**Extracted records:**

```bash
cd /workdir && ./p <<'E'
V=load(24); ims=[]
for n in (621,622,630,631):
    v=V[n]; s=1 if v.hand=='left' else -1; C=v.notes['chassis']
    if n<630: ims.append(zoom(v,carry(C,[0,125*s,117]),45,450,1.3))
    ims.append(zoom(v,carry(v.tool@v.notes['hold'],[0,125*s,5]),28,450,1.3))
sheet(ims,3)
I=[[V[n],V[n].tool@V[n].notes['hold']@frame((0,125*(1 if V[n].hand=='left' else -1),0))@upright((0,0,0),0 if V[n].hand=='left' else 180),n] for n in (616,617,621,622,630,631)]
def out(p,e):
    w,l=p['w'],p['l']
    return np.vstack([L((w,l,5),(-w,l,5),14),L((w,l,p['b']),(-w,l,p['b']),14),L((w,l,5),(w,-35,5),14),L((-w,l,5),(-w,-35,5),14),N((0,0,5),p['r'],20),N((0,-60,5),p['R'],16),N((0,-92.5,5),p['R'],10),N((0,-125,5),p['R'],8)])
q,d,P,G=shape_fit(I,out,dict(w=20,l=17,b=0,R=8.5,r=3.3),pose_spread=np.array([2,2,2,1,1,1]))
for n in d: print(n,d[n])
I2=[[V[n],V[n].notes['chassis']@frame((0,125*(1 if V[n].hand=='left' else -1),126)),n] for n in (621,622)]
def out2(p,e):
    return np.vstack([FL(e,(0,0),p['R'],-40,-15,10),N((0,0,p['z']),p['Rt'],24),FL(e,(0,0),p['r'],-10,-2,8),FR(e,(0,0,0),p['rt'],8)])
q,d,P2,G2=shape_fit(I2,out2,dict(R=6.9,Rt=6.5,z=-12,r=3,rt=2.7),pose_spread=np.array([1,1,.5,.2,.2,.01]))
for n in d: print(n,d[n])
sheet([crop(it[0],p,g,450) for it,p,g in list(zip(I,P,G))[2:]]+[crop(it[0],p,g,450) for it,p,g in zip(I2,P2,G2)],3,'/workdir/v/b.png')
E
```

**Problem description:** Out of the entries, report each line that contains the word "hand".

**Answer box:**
    v=V[n]; s=1 if v.hand=='left' else -1; C=v.notes['chassis']
I=[[V[n],V[n].tool@V[n].notes['hold']@frame((0,125*(1 if V[n].hand=='left' else -1),0))@upright((0,0,0),0 if V[n].hand=='left' else 180),n] for n in (616,617,621,622,630,631)]
I2=[[V[n],V[n].notes['chassis']@frame((0,125*(1 if V[n].hand=='left' else -1),126)),n] for n in (621,622)]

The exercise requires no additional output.